Middle East

Lebanon fears more attacks after multiple suicide bombings

The Lebanese government warned on Tuesday of a heightened terrorist threat after eight suicide bombers targeted a Christian village at the border with Syria, the latest spillover of that country's conflict into Lebanon.

The village of Qaa was targeted on Monday in two waves of suicide attacks that killed five people. The first group of bombers attacked before dawn and the second later at night, two of them blowing themselves up near a church.

Security officials believe Islamic State militants were behind the attack. There has been no claim of responsibility.

In reference to the number of attackers, the Lebanese government said the attack and the "unfamiliar way" it was carried out represented a new phase of "confrontation between the Lebanese state and evil terrorism".

Prime Minister Tammam Salam "expressed his fear that what happened in Qaa is the start of a new wave of terrorist operations in different areas of Lebanon", Information Minister Ramzi Jreij said in televised comments after a cabinet meeting.

Sunni Muslim militants have repeatedly struck in Lebanon since the eruption of the war in neighboring Syria, where the powerful Lebanese Shi'ite Muslim group Hezbollah is fighting in support of President Bashar al-Assad.

Interior Minister Nohad Machnouk said the attackers had come from inside Syria, and not refugee camps hosting Syrian refugees who number more than one million in Lebanon, according to the UN refugee agency UNHCR.

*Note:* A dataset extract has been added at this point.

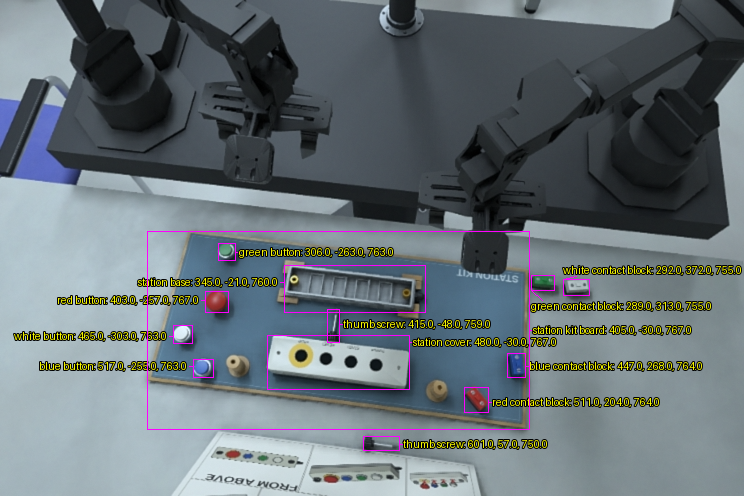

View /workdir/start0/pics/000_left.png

Army commander General Jean Kahwaji said militants had started a new phase "but it is not certain that they have a new plan". Speaking in Beirut ahead of a meeting with Salam and other security chiefs, he said the bombers included a woman.

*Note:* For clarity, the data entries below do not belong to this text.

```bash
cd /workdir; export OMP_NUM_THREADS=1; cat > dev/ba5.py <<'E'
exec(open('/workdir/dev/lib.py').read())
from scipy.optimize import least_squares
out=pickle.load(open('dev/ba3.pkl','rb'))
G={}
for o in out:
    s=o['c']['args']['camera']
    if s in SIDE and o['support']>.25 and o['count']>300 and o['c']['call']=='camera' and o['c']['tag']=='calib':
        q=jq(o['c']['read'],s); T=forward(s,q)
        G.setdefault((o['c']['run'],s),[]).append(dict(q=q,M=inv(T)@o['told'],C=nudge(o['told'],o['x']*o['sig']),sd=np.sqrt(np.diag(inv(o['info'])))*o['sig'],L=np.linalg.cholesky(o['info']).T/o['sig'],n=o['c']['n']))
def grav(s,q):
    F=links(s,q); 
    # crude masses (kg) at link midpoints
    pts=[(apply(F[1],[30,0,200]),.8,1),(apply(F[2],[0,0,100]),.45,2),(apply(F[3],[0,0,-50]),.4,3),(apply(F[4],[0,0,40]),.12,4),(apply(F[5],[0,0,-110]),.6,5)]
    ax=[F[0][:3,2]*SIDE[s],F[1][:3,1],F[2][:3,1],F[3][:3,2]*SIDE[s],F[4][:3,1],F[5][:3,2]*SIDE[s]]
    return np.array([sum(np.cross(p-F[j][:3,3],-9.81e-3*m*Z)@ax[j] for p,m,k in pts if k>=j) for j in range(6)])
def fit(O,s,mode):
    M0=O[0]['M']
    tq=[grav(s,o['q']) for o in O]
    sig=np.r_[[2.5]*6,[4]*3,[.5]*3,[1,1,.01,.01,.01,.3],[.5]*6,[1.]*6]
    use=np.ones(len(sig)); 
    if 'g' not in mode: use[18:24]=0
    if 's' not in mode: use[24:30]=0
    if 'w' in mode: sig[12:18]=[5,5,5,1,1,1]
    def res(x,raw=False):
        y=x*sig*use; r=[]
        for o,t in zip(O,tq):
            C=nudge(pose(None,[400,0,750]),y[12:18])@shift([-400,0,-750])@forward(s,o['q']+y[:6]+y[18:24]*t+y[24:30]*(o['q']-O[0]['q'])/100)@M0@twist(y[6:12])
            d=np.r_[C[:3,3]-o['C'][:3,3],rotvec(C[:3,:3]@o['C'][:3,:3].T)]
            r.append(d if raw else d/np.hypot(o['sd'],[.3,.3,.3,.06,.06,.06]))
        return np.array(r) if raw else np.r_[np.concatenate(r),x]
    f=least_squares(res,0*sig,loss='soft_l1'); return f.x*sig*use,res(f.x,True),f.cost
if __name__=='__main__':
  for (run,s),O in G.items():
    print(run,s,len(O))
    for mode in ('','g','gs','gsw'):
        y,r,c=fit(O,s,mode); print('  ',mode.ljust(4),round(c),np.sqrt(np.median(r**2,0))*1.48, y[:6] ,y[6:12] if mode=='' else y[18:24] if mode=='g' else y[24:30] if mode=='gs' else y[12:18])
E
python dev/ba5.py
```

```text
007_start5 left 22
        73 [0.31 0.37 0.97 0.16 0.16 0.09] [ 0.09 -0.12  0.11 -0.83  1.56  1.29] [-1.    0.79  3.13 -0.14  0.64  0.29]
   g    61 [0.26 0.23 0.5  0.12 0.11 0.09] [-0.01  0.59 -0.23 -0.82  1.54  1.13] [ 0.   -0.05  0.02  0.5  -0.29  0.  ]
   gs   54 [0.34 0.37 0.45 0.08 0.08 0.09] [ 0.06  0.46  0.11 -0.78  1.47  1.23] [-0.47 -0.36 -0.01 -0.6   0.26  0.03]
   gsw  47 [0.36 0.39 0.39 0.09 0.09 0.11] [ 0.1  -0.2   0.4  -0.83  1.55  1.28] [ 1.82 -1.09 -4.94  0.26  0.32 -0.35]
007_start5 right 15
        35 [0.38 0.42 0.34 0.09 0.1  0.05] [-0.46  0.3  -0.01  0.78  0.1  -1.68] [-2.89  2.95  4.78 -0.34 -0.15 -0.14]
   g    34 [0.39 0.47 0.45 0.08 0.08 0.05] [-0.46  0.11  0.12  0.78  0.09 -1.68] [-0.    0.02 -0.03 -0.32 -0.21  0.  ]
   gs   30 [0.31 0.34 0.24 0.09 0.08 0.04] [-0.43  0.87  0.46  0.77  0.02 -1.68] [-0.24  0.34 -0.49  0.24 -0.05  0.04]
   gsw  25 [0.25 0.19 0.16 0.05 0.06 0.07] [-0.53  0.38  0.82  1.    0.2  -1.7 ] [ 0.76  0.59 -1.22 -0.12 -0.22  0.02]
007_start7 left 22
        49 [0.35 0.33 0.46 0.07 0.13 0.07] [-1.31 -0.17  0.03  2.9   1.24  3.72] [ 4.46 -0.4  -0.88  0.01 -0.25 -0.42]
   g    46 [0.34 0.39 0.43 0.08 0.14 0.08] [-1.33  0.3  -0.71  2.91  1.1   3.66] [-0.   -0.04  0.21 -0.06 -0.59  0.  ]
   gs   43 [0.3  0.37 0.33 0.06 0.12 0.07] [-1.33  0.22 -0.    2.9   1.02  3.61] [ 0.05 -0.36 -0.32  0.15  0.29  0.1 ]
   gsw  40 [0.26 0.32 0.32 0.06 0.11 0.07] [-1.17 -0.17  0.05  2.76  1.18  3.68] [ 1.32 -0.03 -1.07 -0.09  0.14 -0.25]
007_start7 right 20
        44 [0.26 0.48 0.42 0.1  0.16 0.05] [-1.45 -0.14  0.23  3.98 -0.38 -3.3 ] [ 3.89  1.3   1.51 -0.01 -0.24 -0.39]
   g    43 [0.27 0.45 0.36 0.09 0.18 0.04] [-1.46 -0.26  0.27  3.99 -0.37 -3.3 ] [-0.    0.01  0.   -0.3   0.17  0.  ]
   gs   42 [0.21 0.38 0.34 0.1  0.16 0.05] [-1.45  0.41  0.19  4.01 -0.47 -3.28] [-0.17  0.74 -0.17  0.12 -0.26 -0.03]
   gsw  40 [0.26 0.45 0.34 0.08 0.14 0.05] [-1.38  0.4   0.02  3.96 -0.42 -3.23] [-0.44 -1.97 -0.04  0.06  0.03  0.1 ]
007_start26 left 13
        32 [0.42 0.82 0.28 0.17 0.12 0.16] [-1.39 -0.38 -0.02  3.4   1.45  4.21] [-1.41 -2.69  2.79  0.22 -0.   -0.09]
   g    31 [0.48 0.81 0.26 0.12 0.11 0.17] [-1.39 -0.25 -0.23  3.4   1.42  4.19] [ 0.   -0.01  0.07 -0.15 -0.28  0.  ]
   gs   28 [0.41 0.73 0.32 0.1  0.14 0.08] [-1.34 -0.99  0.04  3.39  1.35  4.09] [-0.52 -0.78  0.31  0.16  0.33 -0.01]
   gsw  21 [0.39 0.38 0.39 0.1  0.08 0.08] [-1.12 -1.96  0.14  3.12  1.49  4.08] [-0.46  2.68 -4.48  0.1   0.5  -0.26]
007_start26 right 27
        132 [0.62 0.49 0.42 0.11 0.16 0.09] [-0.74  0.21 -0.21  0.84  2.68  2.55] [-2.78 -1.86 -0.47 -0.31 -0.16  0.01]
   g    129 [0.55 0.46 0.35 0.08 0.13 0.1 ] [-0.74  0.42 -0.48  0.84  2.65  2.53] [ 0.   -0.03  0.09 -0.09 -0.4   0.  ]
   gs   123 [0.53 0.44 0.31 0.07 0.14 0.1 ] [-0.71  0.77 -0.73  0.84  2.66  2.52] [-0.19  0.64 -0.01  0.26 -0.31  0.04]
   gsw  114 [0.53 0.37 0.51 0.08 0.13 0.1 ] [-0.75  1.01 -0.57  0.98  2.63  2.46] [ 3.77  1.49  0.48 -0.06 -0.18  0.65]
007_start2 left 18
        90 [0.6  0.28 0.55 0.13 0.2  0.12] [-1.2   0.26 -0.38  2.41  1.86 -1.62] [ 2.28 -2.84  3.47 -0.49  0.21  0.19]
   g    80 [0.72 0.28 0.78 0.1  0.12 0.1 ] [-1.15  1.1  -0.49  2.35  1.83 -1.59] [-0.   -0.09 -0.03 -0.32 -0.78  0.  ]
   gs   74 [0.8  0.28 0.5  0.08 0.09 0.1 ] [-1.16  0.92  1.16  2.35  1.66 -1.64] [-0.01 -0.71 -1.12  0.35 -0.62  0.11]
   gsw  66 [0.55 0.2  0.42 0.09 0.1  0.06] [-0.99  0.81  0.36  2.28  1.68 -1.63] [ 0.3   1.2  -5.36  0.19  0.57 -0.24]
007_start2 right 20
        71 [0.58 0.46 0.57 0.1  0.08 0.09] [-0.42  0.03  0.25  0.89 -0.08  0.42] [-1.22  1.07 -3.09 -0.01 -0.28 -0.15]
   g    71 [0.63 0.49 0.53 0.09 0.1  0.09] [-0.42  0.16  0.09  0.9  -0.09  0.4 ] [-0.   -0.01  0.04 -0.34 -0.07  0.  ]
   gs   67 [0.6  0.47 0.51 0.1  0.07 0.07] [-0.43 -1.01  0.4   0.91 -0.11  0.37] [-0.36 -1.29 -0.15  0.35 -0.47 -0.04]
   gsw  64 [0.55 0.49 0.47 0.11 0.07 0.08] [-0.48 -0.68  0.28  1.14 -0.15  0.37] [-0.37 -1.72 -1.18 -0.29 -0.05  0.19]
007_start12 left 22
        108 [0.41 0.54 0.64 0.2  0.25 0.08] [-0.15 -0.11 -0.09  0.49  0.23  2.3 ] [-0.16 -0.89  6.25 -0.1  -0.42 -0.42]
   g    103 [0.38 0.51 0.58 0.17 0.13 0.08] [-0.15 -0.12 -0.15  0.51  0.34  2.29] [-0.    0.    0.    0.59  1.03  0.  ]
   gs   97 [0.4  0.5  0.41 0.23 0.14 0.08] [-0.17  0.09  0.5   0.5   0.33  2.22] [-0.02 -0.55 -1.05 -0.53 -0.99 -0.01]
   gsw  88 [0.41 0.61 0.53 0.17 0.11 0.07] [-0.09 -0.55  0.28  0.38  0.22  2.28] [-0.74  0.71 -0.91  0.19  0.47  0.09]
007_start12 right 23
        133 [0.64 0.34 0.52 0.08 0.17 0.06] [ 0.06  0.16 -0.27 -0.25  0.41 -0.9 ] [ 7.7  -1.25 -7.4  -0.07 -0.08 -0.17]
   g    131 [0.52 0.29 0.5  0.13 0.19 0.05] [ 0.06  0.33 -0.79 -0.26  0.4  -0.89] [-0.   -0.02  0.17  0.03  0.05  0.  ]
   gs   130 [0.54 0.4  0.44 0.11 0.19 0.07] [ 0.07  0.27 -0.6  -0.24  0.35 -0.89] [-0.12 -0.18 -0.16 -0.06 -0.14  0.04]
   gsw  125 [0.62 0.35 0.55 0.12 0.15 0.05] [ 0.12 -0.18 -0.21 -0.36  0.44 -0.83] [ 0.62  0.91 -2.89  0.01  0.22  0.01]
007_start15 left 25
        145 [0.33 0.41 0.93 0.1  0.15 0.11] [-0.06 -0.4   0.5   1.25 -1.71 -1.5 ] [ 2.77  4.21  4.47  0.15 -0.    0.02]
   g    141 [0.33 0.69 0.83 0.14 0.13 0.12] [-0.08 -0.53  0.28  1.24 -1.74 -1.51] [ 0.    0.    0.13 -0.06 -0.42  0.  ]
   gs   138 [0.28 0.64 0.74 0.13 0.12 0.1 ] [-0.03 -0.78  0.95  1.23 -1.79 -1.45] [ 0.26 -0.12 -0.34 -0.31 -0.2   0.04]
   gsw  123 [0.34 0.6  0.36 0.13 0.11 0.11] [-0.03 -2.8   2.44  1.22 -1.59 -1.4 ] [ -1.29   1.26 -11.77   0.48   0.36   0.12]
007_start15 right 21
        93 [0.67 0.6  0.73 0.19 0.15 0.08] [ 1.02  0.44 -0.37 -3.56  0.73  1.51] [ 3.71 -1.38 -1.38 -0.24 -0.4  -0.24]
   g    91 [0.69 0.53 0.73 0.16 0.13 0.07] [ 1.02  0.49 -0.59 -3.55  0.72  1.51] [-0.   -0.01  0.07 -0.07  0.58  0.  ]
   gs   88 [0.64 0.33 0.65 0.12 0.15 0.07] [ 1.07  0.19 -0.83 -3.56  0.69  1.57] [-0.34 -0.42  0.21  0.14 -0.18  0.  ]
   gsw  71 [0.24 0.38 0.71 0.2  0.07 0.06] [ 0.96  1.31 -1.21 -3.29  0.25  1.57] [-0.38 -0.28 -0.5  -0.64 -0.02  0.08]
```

Local authorities imposed curfews on Syrian refugees in the area following the attacks. The Lebanese army said it had mounted dawn raids on Syrian refugee camps, detaining 103 people for being illegally present in Lebanon.

The majority of Syrian refugees have no legal status in Lebanon due to the complications and costs of obtaining or renewing residency rights under rules imposed by the Lebanese government, aid agencies say.

In Qaa, residents armed with assault rifles fanned out in the streets for several hours on Tuesday, citing the need to protect the area. They later dispersed when the army asked them to go home. The head of the Qaa local council had on Monday night urged residents to shoot anyone suspicious.

Security sources said Hezbollah deployed dozens of armed men in nearby villages to help secure the area.

"We are not leaving for sure, we are staying here … we are not afraid. We are not leaving our land," Maher Rizk, a cafe owner, said.

The UNHCR said the northern region of Lebanon's Bekaa Valley hosts a significant population of vulnerable people, both Lebanese and refugees.

"Law enforcement authorities are conducting follow-up security operations in the area. At a time of heightened tensions, it is important that the communities stand together," Matthew Saltmarsh, senior UNCHR communications officer, said.